Unlike their producing counterparts, money is hard to come by for most junior miners-startups and small companies engaged in exploration or mining pre-production-as capital inflow is only certain unless they have transitioned into production. But it takes ages for these junior miners to switch to production as converting their licenses is an arduous, multi-step process.
Complicating their predicament further are difficulties in securing funds to move their project forward, and investors' shaken confidence in small mining stocks. "Investor appetite for small mining stocks has simply evaporated over the last several years after they lost billions of dollars on these companies. Other sectors of the market have performed much better and drawn their attention elsewhere," Koven noted in his article.
Citing Bloomberg, Money Morning reported that many junior miners quickly use up their limited funds and that Bloomberg News estimates showed these miners only possess 5.7 months worth of cash on their balance sheets that translated to a 25 percent decline from last year. If they don't find a way to plug the gaping hole in their budget, they could lose their ability to further their endeavors and eventually, close shop.

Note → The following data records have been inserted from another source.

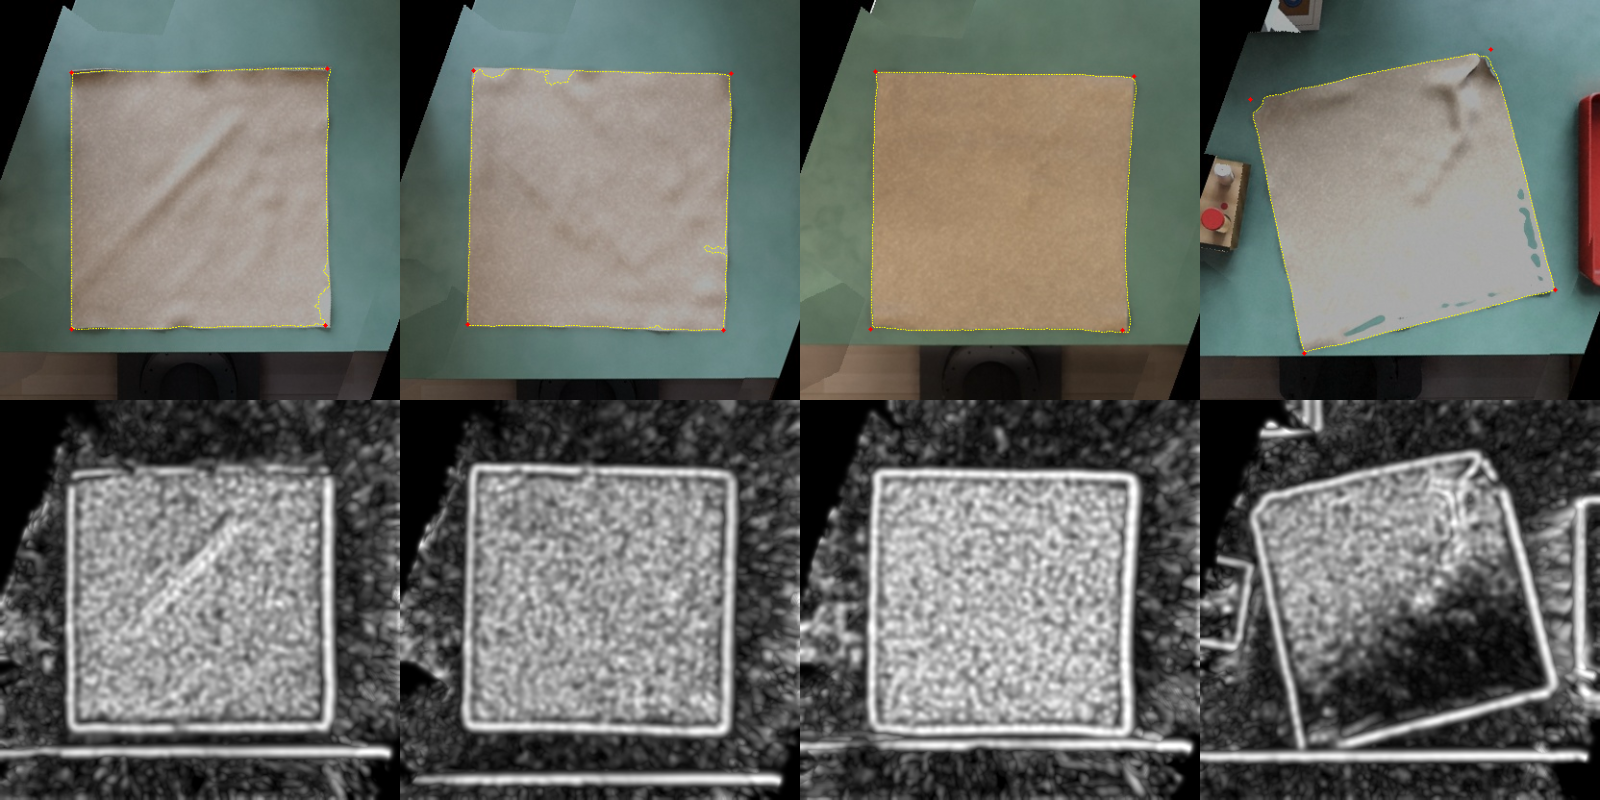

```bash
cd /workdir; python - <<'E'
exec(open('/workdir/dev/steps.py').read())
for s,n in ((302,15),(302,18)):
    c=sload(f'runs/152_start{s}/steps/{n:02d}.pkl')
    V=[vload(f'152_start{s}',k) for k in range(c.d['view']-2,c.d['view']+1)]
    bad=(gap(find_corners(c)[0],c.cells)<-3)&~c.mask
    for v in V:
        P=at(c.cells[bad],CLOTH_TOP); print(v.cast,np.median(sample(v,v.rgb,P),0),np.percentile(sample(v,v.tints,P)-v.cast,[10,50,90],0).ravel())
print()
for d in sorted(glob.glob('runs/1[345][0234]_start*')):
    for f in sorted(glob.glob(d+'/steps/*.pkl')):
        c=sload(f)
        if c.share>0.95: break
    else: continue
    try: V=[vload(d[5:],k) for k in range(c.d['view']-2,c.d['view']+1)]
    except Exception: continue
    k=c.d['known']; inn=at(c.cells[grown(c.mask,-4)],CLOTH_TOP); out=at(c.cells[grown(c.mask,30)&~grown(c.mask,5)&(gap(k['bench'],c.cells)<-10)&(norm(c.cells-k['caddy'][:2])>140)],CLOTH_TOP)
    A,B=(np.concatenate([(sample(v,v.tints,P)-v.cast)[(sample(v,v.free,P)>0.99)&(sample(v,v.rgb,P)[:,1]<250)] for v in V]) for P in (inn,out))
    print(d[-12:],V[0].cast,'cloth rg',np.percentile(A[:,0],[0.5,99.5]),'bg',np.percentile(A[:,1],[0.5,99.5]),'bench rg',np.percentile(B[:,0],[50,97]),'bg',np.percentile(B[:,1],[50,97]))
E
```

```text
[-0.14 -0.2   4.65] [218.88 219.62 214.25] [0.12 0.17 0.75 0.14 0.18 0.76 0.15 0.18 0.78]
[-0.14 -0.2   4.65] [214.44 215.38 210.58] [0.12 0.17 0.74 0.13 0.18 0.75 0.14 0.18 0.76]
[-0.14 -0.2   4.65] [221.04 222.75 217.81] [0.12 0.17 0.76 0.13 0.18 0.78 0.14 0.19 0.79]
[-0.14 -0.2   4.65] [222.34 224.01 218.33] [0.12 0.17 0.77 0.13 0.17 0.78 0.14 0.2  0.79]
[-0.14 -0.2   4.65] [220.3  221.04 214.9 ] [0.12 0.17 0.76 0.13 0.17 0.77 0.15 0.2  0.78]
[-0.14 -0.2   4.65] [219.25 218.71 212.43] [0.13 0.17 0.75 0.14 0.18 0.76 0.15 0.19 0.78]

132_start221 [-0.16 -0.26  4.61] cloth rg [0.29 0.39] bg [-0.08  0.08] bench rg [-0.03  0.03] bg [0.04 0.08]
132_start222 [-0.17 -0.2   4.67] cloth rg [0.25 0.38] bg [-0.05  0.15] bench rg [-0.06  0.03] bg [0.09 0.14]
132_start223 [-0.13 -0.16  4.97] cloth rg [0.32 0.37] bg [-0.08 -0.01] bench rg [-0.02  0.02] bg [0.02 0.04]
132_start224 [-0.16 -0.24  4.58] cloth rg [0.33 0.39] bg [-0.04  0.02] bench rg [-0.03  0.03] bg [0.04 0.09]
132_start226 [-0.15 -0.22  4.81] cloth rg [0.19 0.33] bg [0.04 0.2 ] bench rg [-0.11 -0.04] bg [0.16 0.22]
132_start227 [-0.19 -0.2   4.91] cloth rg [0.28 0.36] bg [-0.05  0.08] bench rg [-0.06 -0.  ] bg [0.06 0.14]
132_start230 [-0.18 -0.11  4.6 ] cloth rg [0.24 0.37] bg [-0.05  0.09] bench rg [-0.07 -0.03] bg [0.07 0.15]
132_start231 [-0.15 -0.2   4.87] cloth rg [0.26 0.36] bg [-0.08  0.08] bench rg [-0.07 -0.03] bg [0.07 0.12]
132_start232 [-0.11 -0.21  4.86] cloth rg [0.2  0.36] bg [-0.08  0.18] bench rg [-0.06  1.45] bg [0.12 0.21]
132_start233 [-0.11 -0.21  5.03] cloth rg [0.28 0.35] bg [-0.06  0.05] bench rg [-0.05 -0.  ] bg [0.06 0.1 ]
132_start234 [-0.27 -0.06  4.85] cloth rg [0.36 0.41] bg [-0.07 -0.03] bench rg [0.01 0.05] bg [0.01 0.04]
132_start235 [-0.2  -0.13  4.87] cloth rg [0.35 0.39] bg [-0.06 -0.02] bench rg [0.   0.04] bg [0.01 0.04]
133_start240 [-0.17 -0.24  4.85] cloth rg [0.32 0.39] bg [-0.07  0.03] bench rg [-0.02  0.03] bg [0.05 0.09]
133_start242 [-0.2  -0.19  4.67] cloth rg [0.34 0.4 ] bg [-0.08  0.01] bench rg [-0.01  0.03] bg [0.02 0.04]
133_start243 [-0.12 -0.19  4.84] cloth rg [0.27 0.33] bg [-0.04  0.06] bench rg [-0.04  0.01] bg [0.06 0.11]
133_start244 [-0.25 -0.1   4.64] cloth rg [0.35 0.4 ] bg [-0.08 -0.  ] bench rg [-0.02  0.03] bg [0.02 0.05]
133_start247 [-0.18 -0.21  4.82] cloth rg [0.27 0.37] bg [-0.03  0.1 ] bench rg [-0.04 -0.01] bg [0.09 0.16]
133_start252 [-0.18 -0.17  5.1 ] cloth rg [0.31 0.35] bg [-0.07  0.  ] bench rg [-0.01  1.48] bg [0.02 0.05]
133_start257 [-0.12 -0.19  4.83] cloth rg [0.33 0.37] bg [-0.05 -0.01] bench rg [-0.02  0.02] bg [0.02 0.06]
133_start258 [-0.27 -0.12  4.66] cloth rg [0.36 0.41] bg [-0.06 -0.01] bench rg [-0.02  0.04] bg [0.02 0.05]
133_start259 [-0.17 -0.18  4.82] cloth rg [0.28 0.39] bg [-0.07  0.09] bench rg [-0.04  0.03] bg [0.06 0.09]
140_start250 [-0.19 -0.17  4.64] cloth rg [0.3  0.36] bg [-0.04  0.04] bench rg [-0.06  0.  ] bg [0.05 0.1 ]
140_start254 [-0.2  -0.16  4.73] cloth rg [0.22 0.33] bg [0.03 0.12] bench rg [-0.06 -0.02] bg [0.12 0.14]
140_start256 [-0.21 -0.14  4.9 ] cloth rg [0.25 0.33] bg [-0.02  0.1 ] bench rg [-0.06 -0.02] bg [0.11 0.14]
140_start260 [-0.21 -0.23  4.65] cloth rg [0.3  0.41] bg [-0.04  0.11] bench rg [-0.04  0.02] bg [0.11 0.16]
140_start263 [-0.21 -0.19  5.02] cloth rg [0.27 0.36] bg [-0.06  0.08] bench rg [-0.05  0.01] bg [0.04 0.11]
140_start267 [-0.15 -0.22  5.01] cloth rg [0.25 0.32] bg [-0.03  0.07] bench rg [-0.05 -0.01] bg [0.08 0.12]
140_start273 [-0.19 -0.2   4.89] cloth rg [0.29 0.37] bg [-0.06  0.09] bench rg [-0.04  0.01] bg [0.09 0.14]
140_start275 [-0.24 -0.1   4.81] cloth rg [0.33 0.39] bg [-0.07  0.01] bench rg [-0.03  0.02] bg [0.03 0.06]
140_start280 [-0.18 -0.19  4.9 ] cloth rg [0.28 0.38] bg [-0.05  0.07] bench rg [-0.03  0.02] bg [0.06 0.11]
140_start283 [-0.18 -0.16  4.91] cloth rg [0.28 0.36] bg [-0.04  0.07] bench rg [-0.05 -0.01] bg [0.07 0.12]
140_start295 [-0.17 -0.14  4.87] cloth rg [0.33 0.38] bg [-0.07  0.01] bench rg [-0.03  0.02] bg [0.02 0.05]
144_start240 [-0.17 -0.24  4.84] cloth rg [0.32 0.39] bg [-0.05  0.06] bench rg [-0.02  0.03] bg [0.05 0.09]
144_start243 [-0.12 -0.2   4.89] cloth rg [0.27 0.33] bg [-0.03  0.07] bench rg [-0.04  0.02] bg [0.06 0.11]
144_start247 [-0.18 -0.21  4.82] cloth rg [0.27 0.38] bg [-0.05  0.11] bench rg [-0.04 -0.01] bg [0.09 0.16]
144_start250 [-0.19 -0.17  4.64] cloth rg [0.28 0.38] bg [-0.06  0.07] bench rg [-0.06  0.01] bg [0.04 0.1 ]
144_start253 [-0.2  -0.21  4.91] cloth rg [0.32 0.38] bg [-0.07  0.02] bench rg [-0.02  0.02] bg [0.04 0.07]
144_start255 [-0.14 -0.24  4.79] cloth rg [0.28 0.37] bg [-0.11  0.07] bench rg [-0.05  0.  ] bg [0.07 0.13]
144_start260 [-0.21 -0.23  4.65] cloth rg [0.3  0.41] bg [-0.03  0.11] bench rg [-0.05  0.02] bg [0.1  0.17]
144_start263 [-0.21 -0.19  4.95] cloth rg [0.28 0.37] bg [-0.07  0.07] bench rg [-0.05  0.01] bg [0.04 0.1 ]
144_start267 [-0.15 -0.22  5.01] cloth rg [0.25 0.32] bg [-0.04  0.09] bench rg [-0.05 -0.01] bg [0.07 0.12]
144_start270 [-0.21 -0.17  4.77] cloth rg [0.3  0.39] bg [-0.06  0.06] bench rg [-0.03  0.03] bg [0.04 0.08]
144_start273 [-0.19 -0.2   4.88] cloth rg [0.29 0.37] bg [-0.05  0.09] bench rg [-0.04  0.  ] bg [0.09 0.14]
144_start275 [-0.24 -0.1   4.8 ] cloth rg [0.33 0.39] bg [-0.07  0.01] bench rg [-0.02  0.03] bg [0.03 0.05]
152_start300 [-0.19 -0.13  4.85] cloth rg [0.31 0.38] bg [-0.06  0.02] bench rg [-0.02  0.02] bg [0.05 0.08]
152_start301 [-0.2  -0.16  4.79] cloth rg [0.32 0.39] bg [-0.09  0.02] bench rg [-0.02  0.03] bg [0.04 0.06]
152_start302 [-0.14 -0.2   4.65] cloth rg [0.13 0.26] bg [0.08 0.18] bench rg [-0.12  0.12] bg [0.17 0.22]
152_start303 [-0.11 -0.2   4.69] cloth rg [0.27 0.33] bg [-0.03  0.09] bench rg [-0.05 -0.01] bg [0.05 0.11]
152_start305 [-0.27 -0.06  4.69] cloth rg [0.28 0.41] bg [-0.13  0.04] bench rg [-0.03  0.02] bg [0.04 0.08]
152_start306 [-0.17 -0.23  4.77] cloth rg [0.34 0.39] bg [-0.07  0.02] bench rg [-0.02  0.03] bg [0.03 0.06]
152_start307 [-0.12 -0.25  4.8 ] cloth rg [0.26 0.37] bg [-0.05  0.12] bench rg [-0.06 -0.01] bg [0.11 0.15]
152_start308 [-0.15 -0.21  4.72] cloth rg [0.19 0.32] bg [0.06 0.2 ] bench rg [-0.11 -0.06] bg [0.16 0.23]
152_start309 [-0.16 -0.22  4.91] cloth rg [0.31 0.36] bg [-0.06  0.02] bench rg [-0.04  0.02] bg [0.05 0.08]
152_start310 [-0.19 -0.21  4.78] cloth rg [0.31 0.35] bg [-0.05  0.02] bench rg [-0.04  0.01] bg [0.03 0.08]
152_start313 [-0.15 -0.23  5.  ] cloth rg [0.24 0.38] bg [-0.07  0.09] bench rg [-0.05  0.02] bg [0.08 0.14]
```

The short-term solution, of course, is to cut down on costs. David Poynton, president of Daycon Minerals, believes that junior miners should re-plan their budget and seek other financing services such as royalties or stream financing. He also advised miners to ask around for their options. "If financings are dead, what other alternatives are there? Seek royalties or streams. Speak to your neighbours. If you have done this once, ask again," he was quoted as saying in The Northern Miner.
Exploring M&A Options
What are their other options then? For one, they can become the subject of a takeover bid from larger mines. Poynton also recommends going this route. "Many companies at this stage are surviving by merging with cashed-up companies. Such deals can be expensive, but do achieve the goal of survival. Time to look around - time to find that big company corporate saviour with an investment in juniors program," he said.
Grant Thornton Canada and United Kingdom reported that a third of executives who participated in their recent poll said they are looking at acquiring smaller firms or divisions before the year comes to a close. A third of executives from the other side of the fence also expects the same and is expecting a takeover, partial sale or recapitalization.
The sector is indeed ripe for consolidation for UK Grant Thornton's mining leader Chris Smith. "We've started to see elements of this emerge already, for example Glencore's approach for Rio Tinto and BHP Billiton's announcement that it will spin off assets," he said in an interview with Mining News.
"Executives at mining companies are telling us that they are in the market to make acquisitions and a near-equal proportion say they will sell their mining company, or parts of it, this year. So there is plenty of opportunity for doing deals, especially for those looking to seize opportunities with distressed sellers ahead of any improvement in the commodities market," he added.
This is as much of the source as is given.